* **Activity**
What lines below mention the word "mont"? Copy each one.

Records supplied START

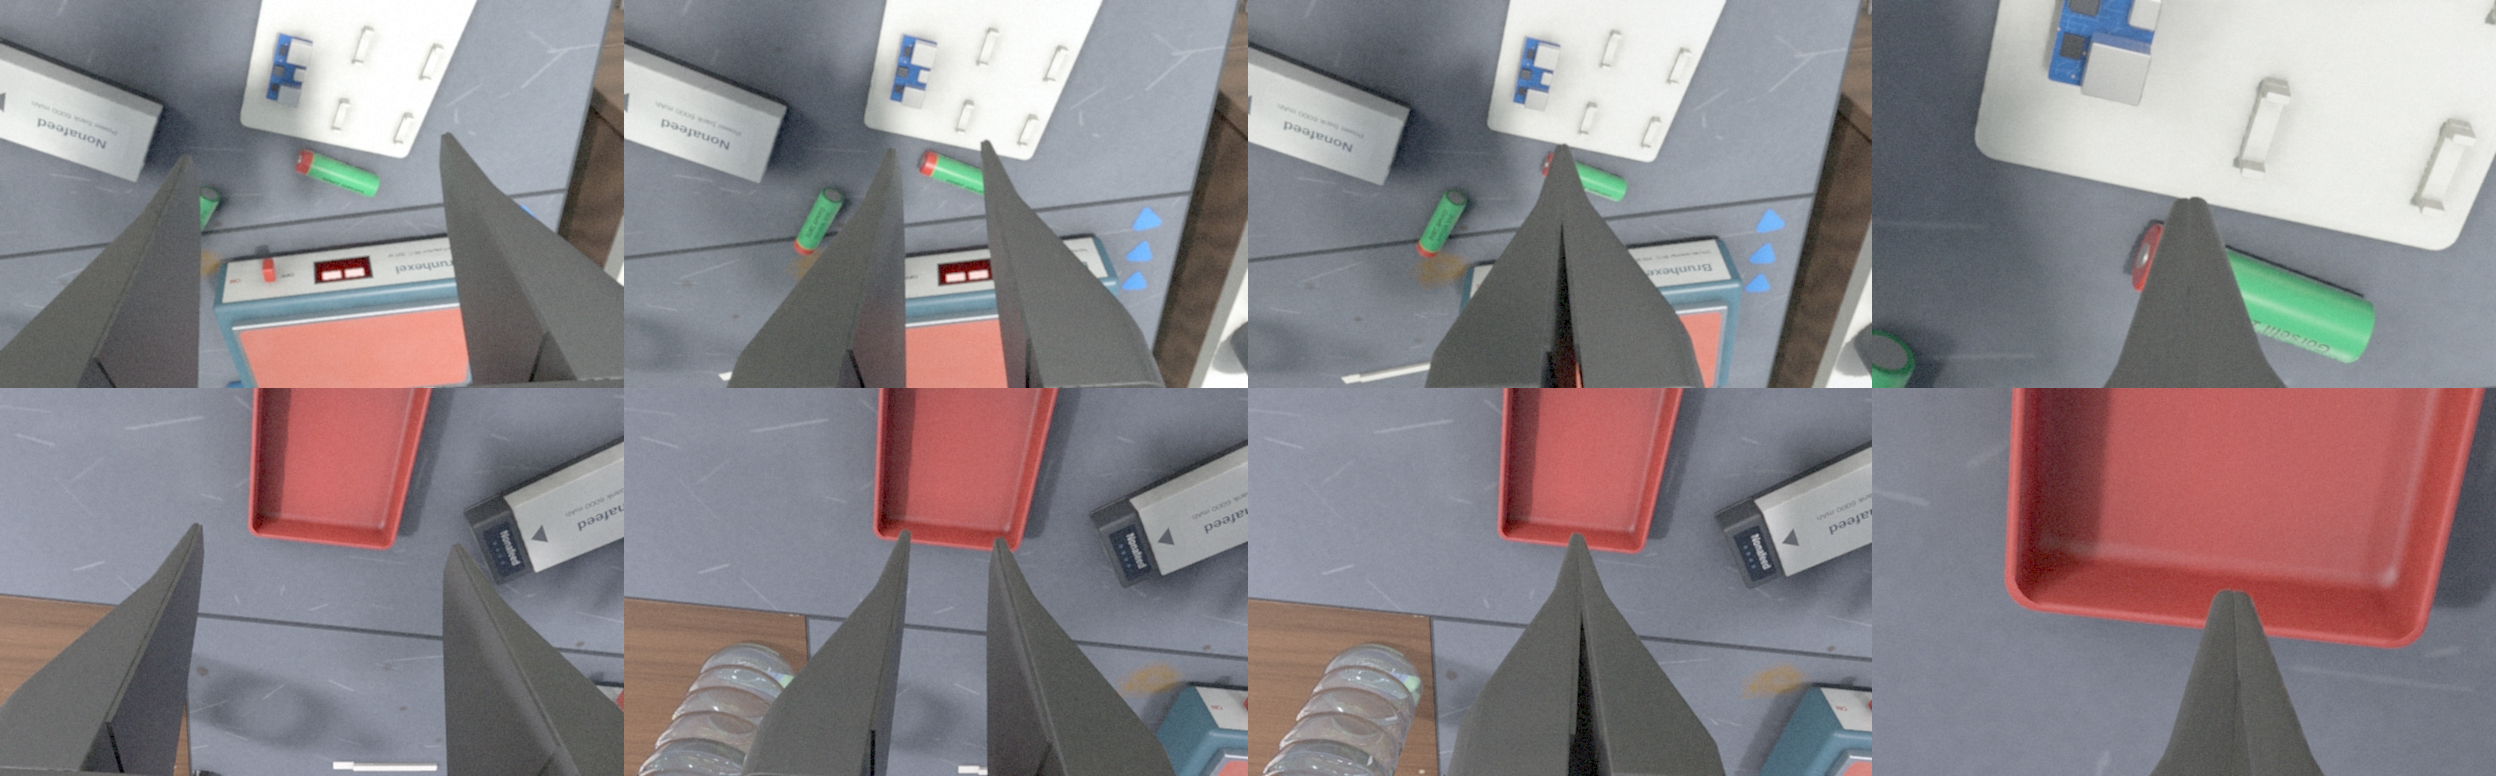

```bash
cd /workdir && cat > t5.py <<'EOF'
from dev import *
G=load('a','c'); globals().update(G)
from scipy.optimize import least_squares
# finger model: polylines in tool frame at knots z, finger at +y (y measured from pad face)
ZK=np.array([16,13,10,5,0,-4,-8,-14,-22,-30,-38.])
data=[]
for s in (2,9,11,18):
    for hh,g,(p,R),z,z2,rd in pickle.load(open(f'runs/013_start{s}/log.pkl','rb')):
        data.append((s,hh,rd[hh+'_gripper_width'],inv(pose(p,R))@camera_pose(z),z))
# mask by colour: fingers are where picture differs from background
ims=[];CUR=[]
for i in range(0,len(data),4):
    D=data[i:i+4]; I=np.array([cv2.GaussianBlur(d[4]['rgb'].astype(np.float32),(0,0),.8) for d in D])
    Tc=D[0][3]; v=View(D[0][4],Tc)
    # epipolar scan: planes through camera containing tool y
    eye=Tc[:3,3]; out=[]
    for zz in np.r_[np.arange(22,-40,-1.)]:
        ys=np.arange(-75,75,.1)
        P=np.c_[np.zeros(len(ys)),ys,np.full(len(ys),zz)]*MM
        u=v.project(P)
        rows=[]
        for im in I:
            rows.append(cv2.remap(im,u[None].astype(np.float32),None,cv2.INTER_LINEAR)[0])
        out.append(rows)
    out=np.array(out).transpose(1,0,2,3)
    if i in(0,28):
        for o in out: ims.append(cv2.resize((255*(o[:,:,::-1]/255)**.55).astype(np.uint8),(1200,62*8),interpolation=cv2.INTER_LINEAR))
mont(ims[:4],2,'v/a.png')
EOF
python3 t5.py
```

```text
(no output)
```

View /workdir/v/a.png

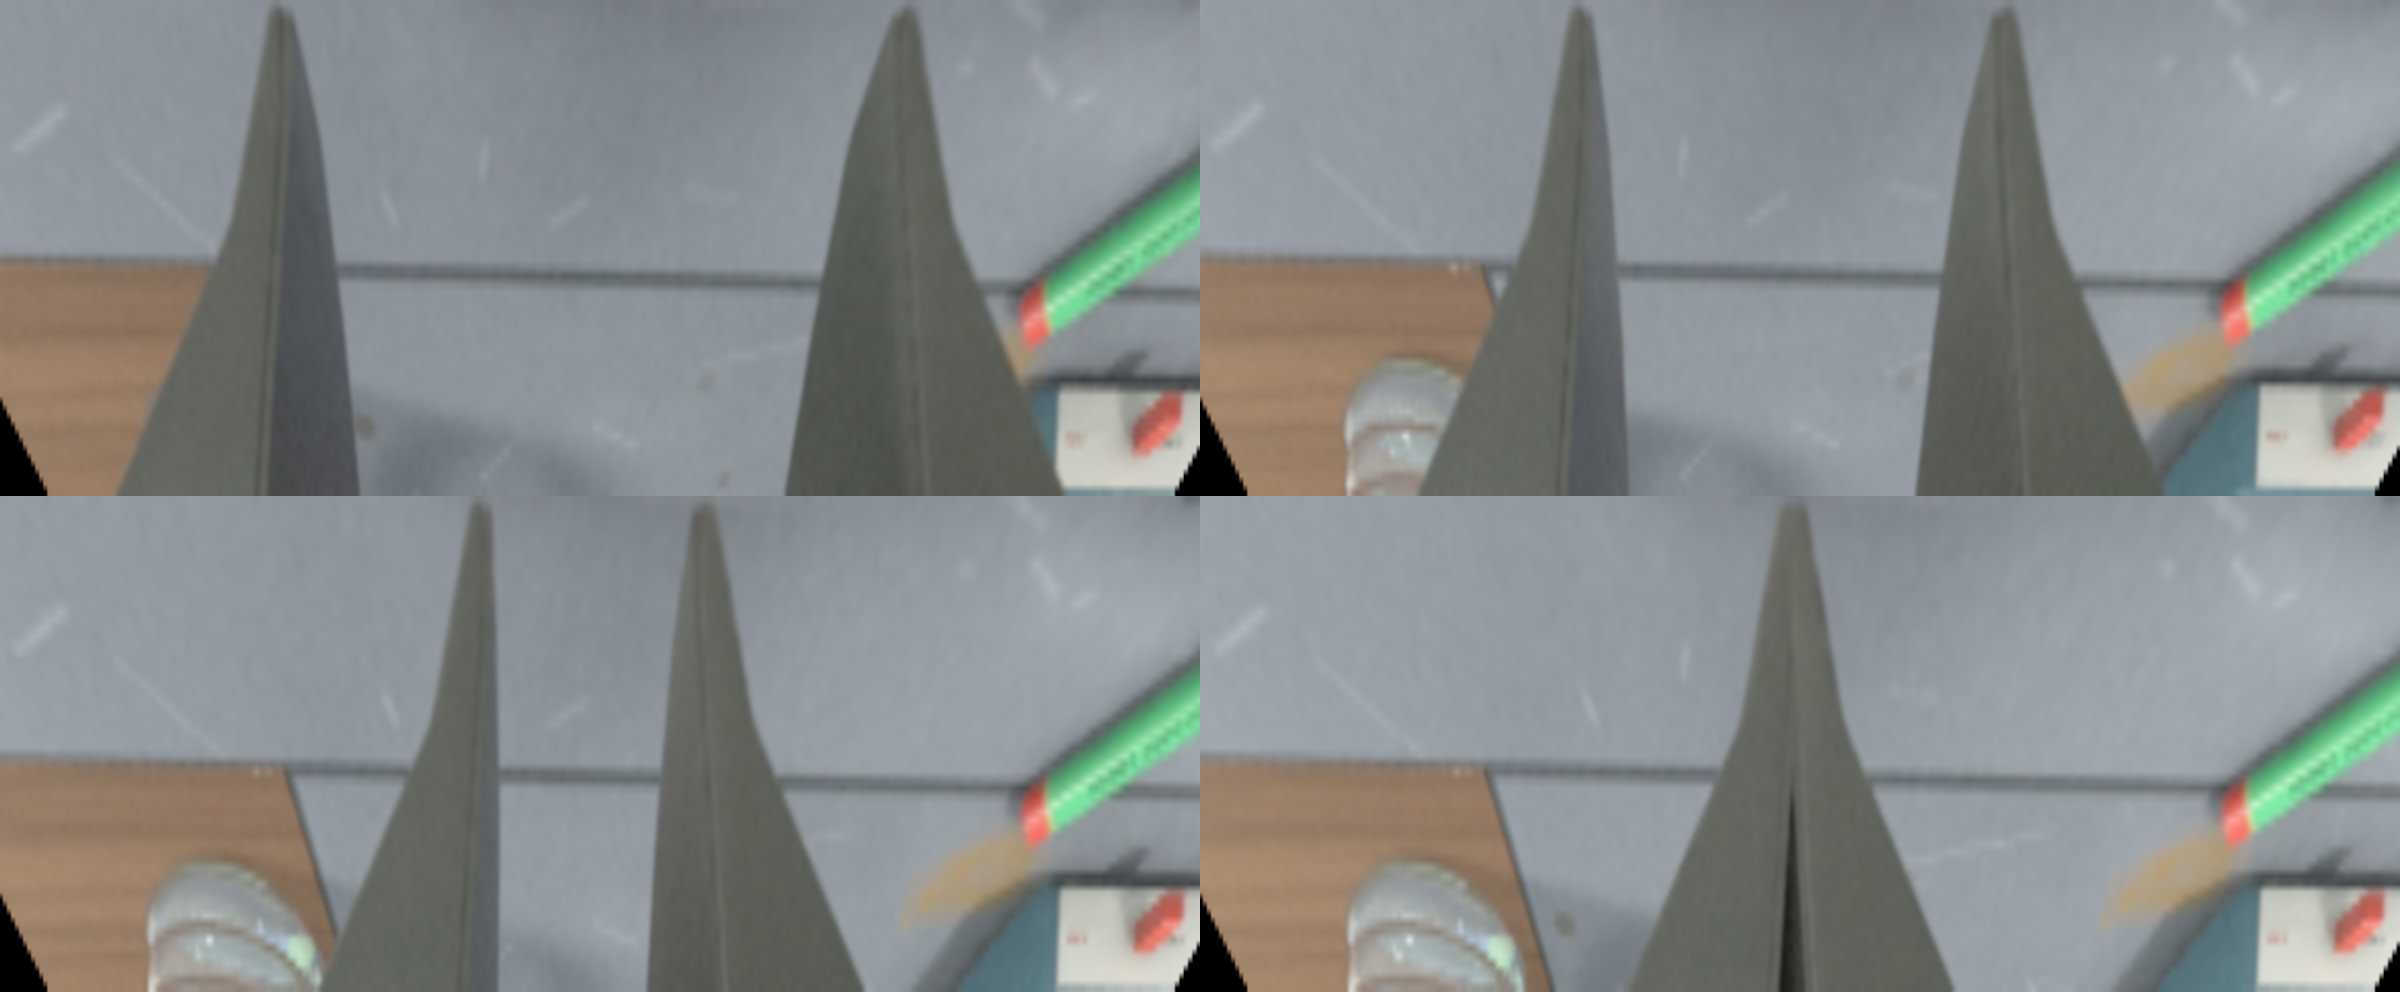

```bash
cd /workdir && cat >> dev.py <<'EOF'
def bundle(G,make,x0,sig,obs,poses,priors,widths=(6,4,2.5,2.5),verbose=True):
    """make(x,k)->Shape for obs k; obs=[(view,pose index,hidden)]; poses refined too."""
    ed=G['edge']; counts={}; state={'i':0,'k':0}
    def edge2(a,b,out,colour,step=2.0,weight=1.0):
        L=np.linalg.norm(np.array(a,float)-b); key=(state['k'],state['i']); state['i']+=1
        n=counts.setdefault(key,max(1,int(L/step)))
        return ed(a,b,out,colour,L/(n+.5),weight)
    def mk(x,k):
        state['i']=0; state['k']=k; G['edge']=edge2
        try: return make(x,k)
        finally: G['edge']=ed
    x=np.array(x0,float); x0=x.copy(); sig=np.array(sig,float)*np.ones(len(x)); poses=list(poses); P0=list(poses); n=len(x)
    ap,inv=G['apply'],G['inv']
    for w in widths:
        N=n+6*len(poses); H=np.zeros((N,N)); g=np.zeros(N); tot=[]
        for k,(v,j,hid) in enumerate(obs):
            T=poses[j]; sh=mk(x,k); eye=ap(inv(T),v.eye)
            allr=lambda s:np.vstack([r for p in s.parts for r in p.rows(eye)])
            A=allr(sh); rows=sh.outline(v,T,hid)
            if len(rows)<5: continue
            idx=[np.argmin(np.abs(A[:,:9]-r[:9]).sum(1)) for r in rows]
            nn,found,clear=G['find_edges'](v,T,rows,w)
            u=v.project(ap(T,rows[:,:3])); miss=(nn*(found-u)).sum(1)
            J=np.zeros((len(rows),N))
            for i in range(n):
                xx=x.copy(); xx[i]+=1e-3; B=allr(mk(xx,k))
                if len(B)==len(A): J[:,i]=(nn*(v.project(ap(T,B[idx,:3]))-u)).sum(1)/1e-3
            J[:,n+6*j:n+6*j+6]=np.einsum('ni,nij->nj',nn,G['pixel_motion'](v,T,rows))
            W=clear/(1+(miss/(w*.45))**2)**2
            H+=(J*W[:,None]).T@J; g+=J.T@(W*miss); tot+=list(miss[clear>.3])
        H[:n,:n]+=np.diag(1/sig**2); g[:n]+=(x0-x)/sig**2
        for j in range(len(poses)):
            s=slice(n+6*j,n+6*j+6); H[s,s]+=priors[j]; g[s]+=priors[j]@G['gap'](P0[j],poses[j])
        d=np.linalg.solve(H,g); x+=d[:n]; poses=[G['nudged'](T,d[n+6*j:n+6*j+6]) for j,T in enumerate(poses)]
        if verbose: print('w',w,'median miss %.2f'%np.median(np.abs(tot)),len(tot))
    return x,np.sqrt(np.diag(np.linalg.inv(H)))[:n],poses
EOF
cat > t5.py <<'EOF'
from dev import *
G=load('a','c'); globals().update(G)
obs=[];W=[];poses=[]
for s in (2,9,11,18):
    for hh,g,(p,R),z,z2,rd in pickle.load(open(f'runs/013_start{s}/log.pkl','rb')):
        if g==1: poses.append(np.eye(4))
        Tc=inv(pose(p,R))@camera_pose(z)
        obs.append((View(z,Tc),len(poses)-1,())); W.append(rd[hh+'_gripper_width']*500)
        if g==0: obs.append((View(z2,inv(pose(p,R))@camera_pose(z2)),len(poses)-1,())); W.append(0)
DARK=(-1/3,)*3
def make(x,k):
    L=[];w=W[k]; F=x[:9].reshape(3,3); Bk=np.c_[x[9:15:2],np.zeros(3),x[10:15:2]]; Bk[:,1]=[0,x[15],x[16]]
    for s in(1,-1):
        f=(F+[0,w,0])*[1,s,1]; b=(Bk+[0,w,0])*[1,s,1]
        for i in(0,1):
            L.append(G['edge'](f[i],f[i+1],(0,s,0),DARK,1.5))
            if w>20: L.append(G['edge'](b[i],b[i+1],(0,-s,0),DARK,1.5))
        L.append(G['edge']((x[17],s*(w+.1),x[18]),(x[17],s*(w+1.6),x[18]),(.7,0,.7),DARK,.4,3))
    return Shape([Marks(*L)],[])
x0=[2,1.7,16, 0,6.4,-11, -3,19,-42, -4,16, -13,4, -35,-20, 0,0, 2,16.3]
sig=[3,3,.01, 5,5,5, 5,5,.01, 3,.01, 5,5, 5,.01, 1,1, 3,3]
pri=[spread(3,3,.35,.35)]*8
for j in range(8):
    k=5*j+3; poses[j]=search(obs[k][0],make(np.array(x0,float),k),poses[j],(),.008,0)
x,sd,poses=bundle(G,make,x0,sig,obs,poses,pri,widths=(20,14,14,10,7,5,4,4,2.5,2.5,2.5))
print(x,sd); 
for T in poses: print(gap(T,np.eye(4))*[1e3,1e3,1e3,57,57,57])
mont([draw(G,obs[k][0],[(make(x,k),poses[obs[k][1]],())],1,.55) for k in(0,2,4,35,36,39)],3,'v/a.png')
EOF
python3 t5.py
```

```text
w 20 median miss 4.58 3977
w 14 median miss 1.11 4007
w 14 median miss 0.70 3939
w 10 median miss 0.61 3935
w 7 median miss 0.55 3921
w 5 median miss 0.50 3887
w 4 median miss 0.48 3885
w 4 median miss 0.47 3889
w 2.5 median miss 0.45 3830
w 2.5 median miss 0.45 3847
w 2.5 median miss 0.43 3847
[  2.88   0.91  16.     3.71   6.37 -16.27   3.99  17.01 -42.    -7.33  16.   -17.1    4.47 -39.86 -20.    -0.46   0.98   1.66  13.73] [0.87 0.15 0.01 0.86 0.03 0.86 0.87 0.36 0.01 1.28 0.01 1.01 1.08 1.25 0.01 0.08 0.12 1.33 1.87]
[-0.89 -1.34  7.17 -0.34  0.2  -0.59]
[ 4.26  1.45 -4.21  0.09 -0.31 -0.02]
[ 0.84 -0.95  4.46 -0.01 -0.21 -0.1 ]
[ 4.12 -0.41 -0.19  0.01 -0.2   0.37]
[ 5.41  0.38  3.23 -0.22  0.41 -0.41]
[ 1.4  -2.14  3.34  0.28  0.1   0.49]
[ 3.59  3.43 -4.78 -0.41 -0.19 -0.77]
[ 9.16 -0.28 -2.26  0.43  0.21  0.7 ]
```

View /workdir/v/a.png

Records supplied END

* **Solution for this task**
mont(ims[:4],2,'v/a.png')
mont([draw(G,obs[k][0],[(make(x,k),poses[obs[k][1]],())],1,.55) for k in(0,2,4,35,36,39)],3,'v/a.png')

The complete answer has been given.